– Может, зайдем в «Блондиз», выпьем по чашке кофе и все обсудим? – предложил я.

– Не-а, облом. Там закрыто.

– «Блондиз» закрыта? Какого черта?!

Однако Пеорию не волновали такие обыденные повседневные вещи, как кофейня чуть дальше по улице.

– Вы еще не слышали самого главного, мистер Амни! Дядя Фред знает одного доктора во Фриско[2], очень хорошего специалиста… и он говорит, этот доктор, что с моими глазами можно что-то такое сделать. – Он повернулся ко мне лицом. Его губы дрожали. – Говорит, у меня, может быть, не в глазных нервах дело, и если нет, то можно сделать операцию… Я не разбираюсь во всех этих тонкостях, мистер Амни, но я понял, что опять смогу видеть! – Он слепо потянулся ко мне… ну разумеется, слепо. А как еще?! – Я опять буду видеть!

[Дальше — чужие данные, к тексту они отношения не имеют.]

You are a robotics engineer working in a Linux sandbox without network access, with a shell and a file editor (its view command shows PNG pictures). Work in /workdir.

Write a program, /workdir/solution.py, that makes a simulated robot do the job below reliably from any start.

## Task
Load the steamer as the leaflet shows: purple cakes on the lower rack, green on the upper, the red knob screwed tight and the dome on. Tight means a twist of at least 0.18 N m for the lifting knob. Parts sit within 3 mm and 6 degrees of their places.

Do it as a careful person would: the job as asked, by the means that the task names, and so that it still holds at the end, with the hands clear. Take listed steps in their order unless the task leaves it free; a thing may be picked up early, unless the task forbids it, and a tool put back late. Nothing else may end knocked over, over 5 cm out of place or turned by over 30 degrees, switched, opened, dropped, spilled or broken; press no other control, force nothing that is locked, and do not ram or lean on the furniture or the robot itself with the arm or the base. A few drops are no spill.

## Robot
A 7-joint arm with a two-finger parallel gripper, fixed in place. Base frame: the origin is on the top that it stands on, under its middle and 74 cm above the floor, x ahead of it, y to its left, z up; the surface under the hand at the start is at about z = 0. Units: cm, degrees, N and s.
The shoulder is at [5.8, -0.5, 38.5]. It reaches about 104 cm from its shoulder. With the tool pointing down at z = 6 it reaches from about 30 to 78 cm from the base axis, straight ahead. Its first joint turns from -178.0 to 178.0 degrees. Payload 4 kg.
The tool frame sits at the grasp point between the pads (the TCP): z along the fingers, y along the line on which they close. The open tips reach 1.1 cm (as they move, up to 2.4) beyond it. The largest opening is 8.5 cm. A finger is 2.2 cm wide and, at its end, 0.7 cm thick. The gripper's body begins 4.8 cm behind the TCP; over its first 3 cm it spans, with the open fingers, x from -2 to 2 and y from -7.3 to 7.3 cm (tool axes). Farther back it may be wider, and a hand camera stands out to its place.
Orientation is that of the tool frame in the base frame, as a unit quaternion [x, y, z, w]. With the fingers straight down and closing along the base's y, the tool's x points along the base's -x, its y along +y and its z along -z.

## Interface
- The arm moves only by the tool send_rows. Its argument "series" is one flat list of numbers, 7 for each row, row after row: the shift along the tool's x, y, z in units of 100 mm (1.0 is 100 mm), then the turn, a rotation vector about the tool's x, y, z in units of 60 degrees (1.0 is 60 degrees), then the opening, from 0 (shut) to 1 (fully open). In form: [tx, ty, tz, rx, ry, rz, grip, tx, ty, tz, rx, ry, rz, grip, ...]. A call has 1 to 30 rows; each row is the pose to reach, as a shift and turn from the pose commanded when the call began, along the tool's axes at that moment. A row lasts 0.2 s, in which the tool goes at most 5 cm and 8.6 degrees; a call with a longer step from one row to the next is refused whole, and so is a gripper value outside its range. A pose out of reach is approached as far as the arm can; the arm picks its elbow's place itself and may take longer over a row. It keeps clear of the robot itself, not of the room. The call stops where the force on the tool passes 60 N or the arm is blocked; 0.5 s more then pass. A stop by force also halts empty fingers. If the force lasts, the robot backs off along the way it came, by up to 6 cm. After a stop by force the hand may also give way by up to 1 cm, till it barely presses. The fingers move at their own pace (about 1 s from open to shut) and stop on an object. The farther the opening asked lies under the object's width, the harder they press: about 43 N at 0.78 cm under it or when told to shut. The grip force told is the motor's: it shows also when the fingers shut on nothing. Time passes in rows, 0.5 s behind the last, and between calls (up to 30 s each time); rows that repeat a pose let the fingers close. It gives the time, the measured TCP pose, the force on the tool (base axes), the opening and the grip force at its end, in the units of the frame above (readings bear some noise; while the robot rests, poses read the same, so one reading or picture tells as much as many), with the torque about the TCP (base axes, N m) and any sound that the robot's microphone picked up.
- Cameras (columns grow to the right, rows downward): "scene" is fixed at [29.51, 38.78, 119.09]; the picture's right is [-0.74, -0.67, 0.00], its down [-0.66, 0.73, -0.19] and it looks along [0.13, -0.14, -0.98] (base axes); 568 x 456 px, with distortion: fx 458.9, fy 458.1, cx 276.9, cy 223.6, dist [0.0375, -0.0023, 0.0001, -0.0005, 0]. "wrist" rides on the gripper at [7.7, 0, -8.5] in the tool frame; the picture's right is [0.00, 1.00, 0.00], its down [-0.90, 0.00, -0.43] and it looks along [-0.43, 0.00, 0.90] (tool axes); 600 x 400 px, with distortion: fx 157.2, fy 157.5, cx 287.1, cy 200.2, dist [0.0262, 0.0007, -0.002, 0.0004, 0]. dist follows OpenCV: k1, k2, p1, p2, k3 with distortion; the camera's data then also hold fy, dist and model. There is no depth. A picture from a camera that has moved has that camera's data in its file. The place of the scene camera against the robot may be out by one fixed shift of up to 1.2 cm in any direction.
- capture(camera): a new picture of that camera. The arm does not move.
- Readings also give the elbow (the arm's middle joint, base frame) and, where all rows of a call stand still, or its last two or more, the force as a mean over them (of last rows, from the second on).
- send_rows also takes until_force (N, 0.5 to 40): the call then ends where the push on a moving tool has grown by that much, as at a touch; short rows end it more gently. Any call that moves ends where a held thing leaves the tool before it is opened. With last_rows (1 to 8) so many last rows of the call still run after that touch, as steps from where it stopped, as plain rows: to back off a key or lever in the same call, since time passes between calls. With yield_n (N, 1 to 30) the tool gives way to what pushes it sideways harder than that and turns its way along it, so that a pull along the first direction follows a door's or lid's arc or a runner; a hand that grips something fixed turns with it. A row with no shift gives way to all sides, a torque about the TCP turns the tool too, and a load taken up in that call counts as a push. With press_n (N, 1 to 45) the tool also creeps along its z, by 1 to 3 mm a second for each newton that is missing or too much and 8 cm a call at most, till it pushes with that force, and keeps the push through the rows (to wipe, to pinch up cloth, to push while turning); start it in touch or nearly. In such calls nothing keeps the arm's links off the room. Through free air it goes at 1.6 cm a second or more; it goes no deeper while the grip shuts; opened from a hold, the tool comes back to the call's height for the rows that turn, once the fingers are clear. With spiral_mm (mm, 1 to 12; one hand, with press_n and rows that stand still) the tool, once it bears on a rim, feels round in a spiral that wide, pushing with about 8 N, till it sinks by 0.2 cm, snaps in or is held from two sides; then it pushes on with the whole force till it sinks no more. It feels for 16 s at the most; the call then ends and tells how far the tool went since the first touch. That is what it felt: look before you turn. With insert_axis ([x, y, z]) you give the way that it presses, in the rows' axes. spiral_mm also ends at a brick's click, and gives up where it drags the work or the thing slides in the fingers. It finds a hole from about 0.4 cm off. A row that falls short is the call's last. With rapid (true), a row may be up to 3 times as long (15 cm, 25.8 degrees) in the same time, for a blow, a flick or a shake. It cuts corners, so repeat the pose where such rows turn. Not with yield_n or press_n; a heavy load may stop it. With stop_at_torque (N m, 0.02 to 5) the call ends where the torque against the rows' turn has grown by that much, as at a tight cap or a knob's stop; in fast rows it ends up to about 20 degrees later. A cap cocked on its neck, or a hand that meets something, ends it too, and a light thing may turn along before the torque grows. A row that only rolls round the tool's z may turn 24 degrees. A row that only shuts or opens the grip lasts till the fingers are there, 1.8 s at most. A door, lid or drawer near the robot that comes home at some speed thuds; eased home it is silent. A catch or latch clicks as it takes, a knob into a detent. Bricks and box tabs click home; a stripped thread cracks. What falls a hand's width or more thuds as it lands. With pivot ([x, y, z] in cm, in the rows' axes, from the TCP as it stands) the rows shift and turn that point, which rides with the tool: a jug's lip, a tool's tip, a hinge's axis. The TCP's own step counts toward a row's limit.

Он потянулся ко мне, но я перехватил его руки, мягко сжал запястье и вежливо отвел в сторону. У него все пальцы были в черной краске от газет, а я сегодня был в белом костюме. С утра у меня было прекрасное настроение, и я решил выпендриться в своей новенькой шерстяной тройке. Жарковато для лета, конечно, но сейчас повсюду стоят кондиционеры, да и вообще я ужасно мерзлявый.

Хотя сейчас мне стало жарко. Пеория незряче смотрел на меня, его тонкое, с почти идеальными чертами лицо уличного газетчика казалось каким-то встревоженным. Слабый ветерок, пахнущий олеандром и выхлопными газами, растрепал его волосы, и только тогда до меня дошло, что сегодня Пеория не надел свою обычную твидовую кепку. Без нее он выглядел как-то голо… а как же иначе? Каждый мальчишка-газетчик должен носить твидовую кепку, так же как каждый мальчишка – чистильщик обуви обязан носить берет, лихо заломленный на затылок.

– Да что с вами, мистер Амни? Я думал, вы за меня обрадуетесь. Ешкин кот, не надо мне было сегодня сюда припираться, на этот паршивый угол, но я даже раньше пришел, потому что мне вроде как показалось, что вы тоже раньше придете. Я думал, вы будете рады, что мама срубила денег, и что мне, может быть, сделают операцию, а вы… – Теперь его голос дрожал от возмущения. – А вы…

– Да нет же, я рад, – и я хотел радоваться, правда хотел. Но что самое поганое – он был почти прав. Потому что теперь все переменится, понимаете, а я не хотел, чтобы что-то менялось. И ничего не должно меняться. Пеория Смит должен стоять здесь, на углу, год за годом, в своей этой кепке, сдвинутой на затылок в жару и натянутой на уши в дождь, так что вода капает с козырька. Он должен всегда улыбаться, и не говорить бранных слов типа «черт» и «гребаный», и – самое главное – он должен быть слепым.

– Все вы врете! – воскликнул Пеория и неожиданно отпихнул свой столик. Столик опрокинулся, газеты рассыпались по тротуару. Белая тросточка покатилась к канализационной решетке. Пеория это услышал и нагнулся, чтобы ее поднять. Из-под темных очков показались слезы и покатились по бледным, худым щекам. Он принялся шарить по земле в поисках палки, но она упала рядом со мной, а он искал ее в другой стороне. Мне вдруг отчаянно захотелось заехать ему ногой под зад.

Но вместо этого я нагнулся, поднял палочку и легонько дотронулся до его бедра.

Пеория развернулся – молниеносно, как змея, – и схватил ее. Краем глаза я видел портреты Гитлера и безвременно почившего кубинского дирижера, хлопавшие на ветру по всему Сансет-бульвар. Автобус на Ван-Несс проехал сквозь раскиданные газеты, оставив за собой едкий запах дизельных выхлопов. Меня бесил вид газет, шуршащих по улице тут и там. Это смотрелось неряшливо. Больше того: это смотрелось неправильно. Неправильно целиком и полностью. Я едва сдержался, чтобы не броситься на Пеорию с кулаками. Мне захотелось схватить его и хорошенько встряхнуть. Заставить его собирать газеты. И пусть хоть все утро тут ползает, я его не отпущу домой, пока он не соберет их все до единой.